In Mexico, although high school (grades 9-11) is compulsory, there is a lack of high schools for the existing student population. Public high schools require an entrance test plus the purchase of uniforms, books, and additional school fees. This cost is prohibitive to the average family (especially a family with several children). This, of course, is not that different from the invisible fees in our own public schools, for example: pay-to-play, instruments, extracurriculars, field trips, and enrichment programming that many of our students never experience.

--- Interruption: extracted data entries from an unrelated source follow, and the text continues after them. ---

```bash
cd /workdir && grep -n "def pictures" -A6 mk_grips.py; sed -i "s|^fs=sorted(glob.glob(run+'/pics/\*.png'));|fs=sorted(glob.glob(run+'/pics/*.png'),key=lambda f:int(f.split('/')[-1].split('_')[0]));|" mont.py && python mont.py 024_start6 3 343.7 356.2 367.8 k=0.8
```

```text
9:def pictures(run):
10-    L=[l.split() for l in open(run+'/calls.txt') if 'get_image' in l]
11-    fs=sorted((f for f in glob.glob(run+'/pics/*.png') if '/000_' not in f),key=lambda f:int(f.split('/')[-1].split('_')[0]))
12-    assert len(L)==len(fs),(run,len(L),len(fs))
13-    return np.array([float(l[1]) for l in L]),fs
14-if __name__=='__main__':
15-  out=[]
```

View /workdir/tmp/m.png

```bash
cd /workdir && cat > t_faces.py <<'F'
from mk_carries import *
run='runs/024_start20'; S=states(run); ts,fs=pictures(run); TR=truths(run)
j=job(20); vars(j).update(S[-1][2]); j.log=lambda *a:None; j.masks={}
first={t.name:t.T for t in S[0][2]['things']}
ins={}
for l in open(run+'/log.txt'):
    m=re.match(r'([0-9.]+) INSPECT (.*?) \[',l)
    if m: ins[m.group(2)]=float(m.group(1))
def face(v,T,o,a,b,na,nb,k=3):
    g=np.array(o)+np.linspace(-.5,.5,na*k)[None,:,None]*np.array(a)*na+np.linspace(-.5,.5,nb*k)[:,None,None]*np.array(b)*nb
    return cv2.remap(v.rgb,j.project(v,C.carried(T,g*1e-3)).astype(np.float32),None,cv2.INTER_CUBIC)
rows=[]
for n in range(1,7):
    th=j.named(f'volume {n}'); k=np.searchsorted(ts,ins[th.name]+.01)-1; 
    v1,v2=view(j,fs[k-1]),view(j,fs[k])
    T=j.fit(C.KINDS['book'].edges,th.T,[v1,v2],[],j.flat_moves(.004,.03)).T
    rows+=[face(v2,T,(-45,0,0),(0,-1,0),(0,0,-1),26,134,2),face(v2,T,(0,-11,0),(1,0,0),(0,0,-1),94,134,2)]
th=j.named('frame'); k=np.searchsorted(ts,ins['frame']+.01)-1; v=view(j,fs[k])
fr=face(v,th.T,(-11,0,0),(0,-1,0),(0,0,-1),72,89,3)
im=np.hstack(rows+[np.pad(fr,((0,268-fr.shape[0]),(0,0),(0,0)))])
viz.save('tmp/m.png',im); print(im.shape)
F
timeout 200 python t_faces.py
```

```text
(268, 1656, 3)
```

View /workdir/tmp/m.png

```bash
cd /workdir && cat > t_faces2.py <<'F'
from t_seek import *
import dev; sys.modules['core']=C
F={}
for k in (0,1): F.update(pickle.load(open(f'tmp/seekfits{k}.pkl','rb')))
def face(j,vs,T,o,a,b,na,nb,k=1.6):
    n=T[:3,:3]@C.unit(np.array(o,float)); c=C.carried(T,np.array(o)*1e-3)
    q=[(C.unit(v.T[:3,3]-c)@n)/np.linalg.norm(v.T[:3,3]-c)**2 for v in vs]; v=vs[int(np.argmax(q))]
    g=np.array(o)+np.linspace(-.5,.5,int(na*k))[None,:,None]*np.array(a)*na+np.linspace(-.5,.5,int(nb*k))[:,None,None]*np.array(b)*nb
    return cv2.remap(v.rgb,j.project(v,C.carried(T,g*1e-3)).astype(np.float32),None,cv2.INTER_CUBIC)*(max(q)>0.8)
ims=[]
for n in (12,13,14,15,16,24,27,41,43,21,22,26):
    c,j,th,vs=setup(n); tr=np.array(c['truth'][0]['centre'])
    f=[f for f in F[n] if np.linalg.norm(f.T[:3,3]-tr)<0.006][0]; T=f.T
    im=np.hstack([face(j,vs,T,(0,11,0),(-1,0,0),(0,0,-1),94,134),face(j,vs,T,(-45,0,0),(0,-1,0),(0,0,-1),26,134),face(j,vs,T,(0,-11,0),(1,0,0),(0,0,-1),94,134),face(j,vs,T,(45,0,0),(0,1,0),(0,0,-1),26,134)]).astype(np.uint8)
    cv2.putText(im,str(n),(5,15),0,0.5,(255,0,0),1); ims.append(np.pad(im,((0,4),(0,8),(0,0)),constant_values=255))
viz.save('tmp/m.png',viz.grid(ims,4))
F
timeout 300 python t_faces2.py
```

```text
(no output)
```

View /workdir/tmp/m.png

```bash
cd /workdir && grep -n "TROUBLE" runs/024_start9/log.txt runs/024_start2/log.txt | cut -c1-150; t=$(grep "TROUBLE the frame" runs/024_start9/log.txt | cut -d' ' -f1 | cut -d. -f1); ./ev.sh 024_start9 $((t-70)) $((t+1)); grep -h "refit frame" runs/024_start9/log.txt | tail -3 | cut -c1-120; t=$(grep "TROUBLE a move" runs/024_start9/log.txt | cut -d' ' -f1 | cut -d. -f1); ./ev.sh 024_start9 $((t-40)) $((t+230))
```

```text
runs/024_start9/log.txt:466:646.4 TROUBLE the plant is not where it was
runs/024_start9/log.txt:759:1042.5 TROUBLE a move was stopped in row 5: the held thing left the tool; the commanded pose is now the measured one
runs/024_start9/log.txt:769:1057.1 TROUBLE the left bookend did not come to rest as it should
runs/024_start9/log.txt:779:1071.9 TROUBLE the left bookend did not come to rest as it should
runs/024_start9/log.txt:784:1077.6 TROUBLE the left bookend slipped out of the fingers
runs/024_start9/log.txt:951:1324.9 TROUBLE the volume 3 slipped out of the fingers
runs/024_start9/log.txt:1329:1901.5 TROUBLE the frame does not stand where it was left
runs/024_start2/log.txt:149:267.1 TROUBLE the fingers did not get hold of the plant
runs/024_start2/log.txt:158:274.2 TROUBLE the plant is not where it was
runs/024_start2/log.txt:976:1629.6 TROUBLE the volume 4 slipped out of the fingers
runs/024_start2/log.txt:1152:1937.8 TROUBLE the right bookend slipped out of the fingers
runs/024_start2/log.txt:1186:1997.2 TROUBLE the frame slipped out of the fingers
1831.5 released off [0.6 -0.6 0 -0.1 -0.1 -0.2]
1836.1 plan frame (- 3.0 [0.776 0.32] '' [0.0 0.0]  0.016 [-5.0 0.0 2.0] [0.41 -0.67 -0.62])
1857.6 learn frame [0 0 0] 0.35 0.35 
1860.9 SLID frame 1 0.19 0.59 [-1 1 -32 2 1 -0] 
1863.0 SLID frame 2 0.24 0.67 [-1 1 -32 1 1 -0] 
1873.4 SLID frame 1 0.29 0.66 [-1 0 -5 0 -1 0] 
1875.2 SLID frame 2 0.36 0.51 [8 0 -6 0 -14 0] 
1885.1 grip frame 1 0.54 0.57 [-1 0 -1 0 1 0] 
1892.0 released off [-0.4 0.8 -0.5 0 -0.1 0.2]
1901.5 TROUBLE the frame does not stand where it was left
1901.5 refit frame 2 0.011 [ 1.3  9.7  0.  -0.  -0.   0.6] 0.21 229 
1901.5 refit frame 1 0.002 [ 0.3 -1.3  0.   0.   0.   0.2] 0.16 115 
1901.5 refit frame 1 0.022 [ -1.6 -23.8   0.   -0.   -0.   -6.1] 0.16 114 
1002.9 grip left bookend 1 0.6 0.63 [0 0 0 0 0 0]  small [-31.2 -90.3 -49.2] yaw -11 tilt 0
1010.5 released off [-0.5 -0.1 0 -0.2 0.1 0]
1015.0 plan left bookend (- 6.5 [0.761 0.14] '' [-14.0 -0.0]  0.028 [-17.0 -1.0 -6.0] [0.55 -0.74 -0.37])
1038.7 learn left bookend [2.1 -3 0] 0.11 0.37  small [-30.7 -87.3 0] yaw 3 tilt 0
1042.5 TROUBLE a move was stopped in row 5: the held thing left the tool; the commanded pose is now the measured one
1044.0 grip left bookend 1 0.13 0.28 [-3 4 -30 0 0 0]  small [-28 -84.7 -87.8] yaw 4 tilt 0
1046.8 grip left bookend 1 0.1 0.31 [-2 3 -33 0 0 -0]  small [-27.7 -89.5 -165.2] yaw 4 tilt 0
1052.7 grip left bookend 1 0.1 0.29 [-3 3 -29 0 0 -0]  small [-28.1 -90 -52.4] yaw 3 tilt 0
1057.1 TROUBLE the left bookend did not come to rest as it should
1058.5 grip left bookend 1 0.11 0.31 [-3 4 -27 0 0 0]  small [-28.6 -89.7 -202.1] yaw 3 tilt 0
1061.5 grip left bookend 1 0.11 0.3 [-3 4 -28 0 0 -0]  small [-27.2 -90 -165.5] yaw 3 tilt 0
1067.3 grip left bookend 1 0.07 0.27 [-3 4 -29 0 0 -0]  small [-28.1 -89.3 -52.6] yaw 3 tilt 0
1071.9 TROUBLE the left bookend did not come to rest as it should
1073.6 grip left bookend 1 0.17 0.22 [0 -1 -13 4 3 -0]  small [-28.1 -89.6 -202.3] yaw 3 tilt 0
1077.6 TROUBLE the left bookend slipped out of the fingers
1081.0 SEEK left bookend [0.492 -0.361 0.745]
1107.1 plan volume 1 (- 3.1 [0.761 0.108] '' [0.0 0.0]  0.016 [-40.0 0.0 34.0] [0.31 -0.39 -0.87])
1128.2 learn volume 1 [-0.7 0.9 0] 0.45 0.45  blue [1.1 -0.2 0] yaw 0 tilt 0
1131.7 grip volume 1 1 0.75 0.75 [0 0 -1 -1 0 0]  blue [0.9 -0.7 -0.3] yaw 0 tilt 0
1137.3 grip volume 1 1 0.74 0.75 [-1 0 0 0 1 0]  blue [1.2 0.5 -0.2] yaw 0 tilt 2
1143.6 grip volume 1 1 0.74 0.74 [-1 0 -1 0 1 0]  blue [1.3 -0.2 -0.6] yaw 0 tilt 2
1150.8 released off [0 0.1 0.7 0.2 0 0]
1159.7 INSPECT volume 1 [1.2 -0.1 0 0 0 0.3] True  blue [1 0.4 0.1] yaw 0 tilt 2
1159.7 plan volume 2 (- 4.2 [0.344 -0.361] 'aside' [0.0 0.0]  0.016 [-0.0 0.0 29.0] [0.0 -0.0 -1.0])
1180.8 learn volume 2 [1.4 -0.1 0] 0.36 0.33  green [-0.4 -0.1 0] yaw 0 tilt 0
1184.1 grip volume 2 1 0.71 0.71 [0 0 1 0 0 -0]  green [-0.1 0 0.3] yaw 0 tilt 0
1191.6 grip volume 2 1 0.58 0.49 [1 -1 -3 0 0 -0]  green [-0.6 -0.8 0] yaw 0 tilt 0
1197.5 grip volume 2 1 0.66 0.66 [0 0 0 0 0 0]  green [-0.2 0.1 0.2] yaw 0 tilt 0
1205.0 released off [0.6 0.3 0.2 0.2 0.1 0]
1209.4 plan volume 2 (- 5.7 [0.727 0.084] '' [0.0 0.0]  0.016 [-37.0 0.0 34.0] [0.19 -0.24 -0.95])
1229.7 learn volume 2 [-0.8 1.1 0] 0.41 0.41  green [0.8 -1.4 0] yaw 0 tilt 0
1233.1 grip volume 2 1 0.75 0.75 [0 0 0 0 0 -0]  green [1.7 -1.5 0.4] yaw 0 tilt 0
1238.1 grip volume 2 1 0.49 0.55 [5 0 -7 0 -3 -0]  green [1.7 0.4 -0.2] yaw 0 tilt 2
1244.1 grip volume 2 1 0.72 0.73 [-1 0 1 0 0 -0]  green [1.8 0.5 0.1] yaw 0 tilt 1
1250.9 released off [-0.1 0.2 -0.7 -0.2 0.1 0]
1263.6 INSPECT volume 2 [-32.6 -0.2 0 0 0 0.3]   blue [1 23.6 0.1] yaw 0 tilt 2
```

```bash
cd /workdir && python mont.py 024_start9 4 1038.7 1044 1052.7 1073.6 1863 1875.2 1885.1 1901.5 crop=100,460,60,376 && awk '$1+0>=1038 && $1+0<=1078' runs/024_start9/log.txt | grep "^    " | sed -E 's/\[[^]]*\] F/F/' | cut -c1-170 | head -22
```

While in Merida, I observed high school classes and interviewed groups of students and administrators at the local, state, and federal level while working with professors from the local university with the intention of learning more about the Mexican education system. My goal was to identify programming for students of de escasos recursos (low income students) with the hope of discovering new programming and ideas for my own district. There were many surprises relevant to our own schools and communities. Here are three observations of how challenges for schooling of low-income students in Mexico are being addressed and potential lessons for the United States:

1. Providing Solutions to Barriers and Needs

Unidad Académica Bachillerato con Interacción Comunitaria (UABIC) is a high school opened by the local university in Mérida. The school was built in 2008 and is located on the southern tip of the city, far from the infrastructures of modern living.Admittance is based on family finances and education history.

In Mexico, Mérida is considered a wealthy city, however the financial statistics of the families attending UABIC are startling. For example, of the 381 families, 203 have a floor of dirt or cement, 45 percent (93) of the families do not have a working bathroom, and 70 percent (143) of heads-of-household did not complete primary school.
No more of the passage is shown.